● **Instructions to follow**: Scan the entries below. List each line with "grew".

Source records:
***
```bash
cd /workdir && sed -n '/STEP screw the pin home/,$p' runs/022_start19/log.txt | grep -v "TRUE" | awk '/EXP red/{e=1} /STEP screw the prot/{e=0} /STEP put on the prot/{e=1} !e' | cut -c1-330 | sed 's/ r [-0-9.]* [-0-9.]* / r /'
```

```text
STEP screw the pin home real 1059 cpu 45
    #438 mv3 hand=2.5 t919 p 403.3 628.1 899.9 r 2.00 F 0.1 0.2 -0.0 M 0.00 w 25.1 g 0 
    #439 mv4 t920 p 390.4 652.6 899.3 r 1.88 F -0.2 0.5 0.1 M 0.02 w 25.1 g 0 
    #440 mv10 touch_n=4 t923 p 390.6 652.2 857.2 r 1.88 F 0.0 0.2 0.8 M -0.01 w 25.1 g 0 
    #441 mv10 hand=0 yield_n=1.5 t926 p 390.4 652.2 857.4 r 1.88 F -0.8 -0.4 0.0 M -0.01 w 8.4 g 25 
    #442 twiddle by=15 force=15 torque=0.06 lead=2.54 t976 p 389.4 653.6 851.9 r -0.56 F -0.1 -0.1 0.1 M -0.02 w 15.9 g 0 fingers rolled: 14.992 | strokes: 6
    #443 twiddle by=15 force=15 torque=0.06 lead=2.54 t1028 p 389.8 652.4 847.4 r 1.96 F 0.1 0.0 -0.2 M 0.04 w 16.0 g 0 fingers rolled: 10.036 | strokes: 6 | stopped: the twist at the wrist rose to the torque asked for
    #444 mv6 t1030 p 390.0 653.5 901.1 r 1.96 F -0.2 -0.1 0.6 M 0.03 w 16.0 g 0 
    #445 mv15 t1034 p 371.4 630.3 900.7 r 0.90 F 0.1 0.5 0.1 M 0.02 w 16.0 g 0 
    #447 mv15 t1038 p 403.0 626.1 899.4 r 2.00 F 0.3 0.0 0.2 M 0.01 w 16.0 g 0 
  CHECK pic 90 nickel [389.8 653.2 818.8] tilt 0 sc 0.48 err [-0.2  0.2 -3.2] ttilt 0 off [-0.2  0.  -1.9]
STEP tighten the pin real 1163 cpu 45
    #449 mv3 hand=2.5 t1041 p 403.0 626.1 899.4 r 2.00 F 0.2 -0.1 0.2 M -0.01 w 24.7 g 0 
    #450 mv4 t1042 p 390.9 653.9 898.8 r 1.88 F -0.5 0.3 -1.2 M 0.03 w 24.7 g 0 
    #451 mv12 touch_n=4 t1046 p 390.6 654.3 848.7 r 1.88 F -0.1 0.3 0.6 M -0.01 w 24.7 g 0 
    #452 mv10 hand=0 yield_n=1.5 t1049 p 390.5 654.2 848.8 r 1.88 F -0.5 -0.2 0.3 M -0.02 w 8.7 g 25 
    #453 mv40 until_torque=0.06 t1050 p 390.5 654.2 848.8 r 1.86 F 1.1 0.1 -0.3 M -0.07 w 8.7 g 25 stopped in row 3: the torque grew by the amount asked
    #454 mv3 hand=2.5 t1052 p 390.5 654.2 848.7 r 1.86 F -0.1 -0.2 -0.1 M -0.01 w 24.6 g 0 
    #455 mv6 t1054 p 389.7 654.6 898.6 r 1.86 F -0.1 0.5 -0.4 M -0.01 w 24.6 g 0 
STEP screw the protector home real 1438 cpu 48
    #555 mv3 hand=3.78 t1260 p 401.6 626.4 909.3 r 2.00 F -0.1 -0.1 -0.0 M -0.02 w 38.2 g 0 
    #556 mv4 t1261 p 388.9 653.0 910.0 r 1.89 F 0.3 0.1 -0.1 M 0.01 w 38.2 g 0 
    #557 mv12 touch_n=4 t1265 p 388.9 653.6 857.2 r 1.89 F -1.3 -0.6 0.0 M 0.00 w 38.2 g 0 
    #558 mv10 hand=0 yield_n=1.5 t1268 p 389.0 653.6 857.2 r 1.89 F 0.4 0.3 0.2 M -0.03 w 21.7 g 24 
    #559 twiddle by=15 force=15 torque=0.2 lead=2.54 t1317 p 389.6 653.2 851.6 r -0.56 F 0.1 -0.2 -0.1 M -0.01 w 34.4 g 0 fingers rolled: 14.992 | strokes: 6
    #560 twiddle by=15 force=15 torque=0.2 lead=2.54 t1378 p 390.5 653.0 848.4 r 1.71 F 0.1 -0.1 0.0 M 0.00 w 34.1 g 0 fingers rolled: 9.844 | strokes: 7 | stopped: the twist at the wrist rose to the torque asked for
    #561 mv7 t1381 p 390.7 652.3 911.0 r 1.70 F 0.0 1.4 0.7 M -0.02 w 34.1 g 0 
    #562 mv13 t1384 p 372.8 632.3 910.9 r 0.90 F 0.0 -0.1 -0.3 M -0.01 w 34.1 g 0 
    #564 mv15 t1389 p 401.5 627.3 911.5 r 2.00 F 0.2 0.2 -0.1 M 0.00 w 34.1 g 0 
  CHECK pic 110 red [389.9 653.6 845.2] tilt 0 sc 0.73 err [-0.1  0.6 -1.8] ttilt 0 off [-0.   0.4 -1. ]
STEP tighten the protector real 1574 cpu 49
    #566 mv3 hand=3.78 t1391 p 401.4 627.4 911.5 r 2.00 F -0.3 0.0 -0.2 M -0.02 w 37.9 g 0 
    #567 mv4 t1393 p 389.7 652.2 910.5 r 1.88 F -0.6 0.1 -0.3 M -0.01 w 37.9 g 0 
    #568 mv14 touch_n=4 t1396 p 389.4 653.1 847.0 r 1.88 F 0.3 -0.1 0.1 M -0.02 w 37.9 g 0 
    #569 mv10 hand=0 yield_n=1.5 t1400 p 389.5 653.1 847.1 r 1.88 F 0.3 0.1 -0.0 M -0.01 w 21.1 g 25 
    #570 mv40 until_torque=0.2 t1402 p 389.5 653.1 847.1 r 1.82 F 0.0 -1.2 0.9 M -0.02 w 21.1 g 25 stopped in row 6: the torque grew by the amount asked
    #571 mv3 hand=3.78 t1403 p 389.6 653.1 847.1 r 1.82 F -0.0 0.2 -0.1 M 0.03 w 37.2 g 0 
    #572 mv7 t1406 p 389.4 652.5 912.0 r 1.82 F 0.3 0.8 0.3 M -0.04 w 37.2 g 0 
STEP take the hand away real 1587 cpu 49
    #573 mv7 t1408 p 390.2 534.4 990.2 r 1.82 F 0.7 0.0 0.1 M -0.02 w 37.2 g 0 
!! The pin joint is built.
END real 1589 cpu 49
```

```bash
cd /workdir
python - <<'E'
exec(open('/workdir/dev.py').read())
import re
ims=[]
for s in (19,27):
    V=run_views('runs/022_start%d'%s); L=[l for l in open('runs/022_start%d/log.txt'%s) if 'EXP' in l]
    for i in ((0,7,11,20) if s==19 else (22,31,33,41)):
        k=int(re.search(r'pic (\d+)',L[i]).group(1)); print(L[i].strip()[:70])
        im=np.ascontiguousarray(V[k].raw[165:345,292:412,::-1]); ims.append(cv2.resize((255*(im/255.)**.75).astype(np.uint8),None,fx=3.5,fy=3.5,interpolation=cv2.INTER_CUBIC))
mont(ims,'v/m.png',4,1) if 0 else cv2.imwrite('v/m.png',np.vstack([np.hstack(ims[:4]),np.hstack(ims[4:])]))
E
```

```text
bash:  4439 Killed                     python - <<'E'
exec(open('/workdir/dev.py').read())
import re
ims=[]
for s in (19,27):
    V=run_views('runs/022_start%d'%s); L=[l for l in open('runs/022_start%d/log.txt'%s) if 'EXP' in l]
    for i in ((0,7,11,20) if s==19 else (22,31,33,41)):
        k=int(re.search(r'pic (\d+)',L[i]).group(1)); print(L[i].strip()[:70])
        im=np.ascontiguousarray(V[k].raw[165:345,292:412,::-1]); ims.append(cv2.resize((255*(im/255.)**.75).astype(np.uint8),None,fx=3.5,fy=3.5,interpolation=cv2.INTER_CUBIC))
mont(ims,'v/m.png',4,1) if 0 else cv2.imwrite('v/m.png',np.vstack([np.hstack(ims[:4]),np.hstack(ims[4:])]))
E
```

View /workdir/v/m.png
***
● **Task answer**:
    #453 mv40 until_torque=0.06 t1050 p 390.5 654.2 848.8 r 1.86 F 1.1 0.1 -0.3 M -0.07 w 8.7 g 25 stopped in row 3: the torque grew by the amount asked
    #570 mv40 until_torque=0.2 t1402 p 389.5 653.1 847.1 r 1.82 F 0.0 -1.2 0.9 M -0.02 w 21.1 g 25 stopped in row 6: the torque grew by the amount asked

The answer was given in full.